The college is also at the forefront of responding to industry workforce needs, and has engaged in the development and delivery of Trailblazer standards for apprenticeships.
Bridgwater’s achievements hinge on the leadership team’s commitment to providing the best possible learning opportunities for students and staff, and a willingness to share best practice. This is reflected in the college’s success rates – this year it was in the top 10 per cent of colleges nationally.
The judges said: “These successes, coupled with its sustained excellence in governance and leadership, place Bridgwater among the UK’s most successful FE colleges.”
This new award aims to celebrate providers whose approach to delivering apprenticeships stands out from the sector. Exeter College has been named the winner in an exceptional field because of its innovative five-year apprenticeship strategy, which the judges said demonstrated “excellent results in improving recruitment and performance”.
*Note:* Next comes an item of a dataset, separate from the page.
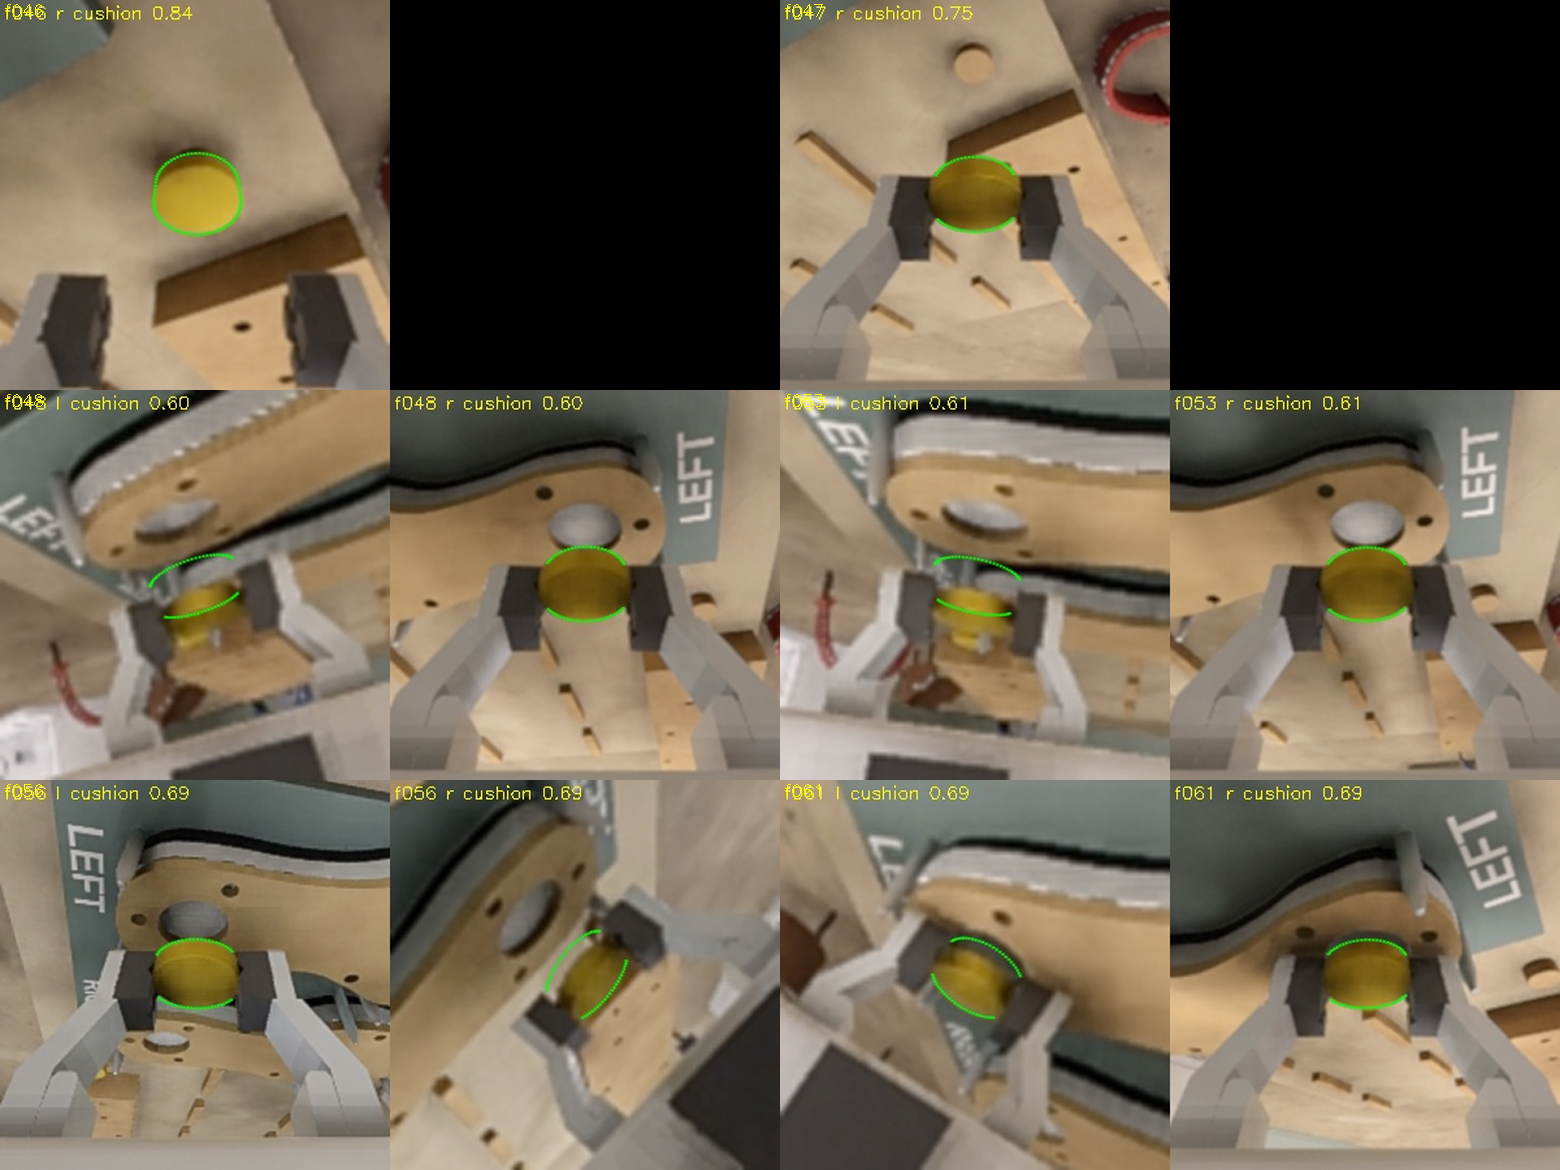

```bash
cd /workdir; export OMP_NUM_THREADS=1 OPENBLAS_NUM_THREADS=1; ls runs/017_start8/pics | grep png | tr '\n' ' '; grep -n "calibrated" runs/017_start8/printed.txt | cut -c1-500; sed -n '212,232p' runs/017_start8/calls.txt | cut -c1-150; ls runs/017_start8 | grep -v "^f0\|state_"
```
Exeter’s apprenticeship success rates are at an all-time high, 17 per cent above the national average. The college’s engagement and recruitment of apprentices has never been better. And with more than 820 local businesses supporting its apprentices, the programme has gone from strength to strength.
Last year, Exeter College was highlighted by Ofsted as delivering outstanding apprenticeship provision. Outreach has also played a major role in its success: from offering apprenticeship tutorials and workshops to 80 local schools to running a regional apprenticeship exposition with employers. In its first year, the event showcased 55 employers, which offered more than 400 apprenticeships to 800 young attendees.
The college supports one apprentice to act as an ambassador, promoting its programmes directly to young people. It also employs two dedicated support specialists to engage with learners who are at risk of not completing their course.
Hereford Sixth Form College was chosen as the inaugural winner of this new award, in recognition of its innovative provision and impressive student outcomes.
The college is situated in one of England’s most deprived counties. Its intake reflects this: more than 10 per cent of students have a learning difficulty or disability, and nearly 10 per cent speak English as an additional language.
Despite this, the college’s Alps score for the past three years puts it in the top 5 per cent of all schools and colleges in the system. The proportion of A*-B grades per A-level entry is 60 per cent – the best for non-selective sixth-form colleges nationally. Taken together with the college’s focus on supporting and stretching all students, the judges agreed that this made Hereford an all-round outstanding place to study.
In his submission, principal Dr Jonathan Godfrey said: “I am incredibly proud of the commitment shown by staff in these circumstances and it is for them I am applying for the award.”
The judges said Hereford was “a worthy winner in what was a very strong field”, highlighting the college’s diverse enrichment programme and wide range of expert online lectures.